Si, pour Chevallard, les savoirs scolaires renvoient à des savoirs « savants » issus des mathématiques, c’est-à-dire « aussi proches que possible de l’état de la science, tel qu’il est défini par les institutions les plus légitimes » (Perrenoud, 1996, p. 238), en revanche, pour Martinand (1986), les savoirs scolaires en didactique de la technologie sont issus de pratiques sociales de référence. Cette interprétation est complémentaire au modèle de transposition didactique de Chevallard. À ce chapitre, « les trois aspects du concept se retrouvent dans le choix des termes : les pratiques renvoient aux activités “réelles” d’un groupe social identifié, qui peut servir de référence pour la conception ou l’analyse d’activités scolaires ». (Reuter, 2007, p. 181) Elles ne permettent pas tant de retracer les origines savantes des savoirs scolaires, comme le suggère Chevallard (1985) avec la transposition didactique externe (de la sélection des savoirs dans la sphère savante à leur inscription dans le

curriculum formel), mais plutôt d’en faire apparaître de nouveaux qui reflètent encore mieux l’évolution de la société.
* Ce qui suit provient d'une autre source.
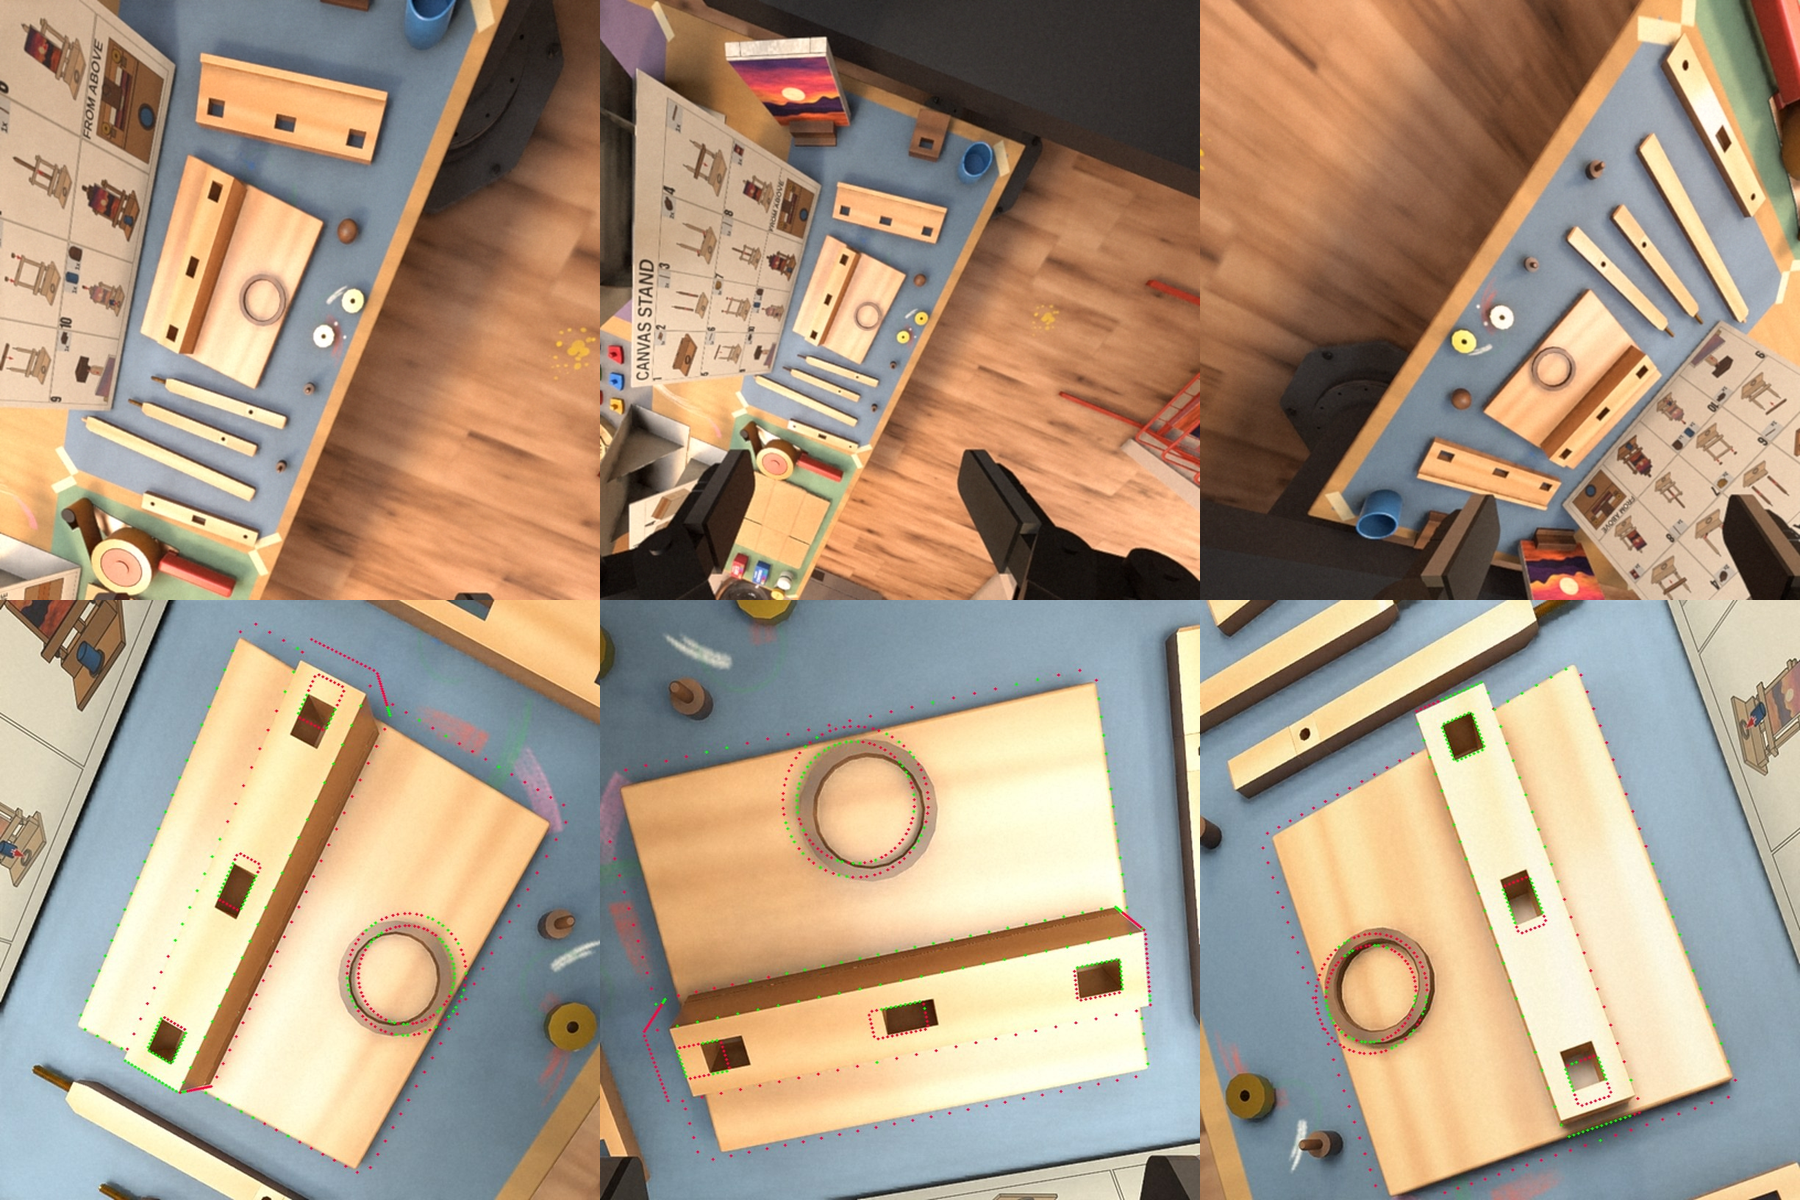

Pensons aux disciplines artistiques fondées sur des pratiques de création et d’interprétation d’œuvres. L’apprentissage des concepts « théoriques » passe d’abord par une expérimentation pratique proche de celle des artistes de profession. Les disciplines qui recourent à des pratiques autant qu’à des savoirs « savants » sont susceptibles de faire émerger de nouveaux savoirs qui n’existent pas dans la société, phénomène que Chervel (1988) a nommé les « créations didactiques ». Chevallard (1985) en a reconnu l’existence, mais a aussi critiqué cette forte tendance de l’école à se replier sur elle-même du point de vue de l’épistémologie.

À son tour, Perrenoud (1996) a cherché à recadrer la réflexion autour de la notion de transposition didactique, en rappelant que « Certaines disciplines scolaires, comme la géographie, la grammaire, sont, à l’origine, des “inventions” internes de l’école, que la société a adoptées, et qui sont devenues après coup des champs du savoir savant. » (p. 235) C’est aussi le cas de la danse éducative, qui a été intégrée à l’école québécoise au début des années 1980 avant de devenir une discipline de formation universitaire visant à qualifier des enseignants en la matière et permettant à une nouvelle culture disciplinaire (Saussez, 2008) de naître en milieu scolaire.

Depuis les travaux de Chevallard (1985), l’exclusivité de la référence « savante » aux savoirs scolaires a été nuancée par plusieurs chercheurs en didactique des disciplines (Johsua, 2002; Martinand, 1986, 2001; Perrenoud, 1996, 1998; Raisky, 2001; Terrisse, 2001). C’est pourquoi le modèle de transposition didactique de Chevallard a subi des modifications pour les besoins des différentes disciplines scolaires.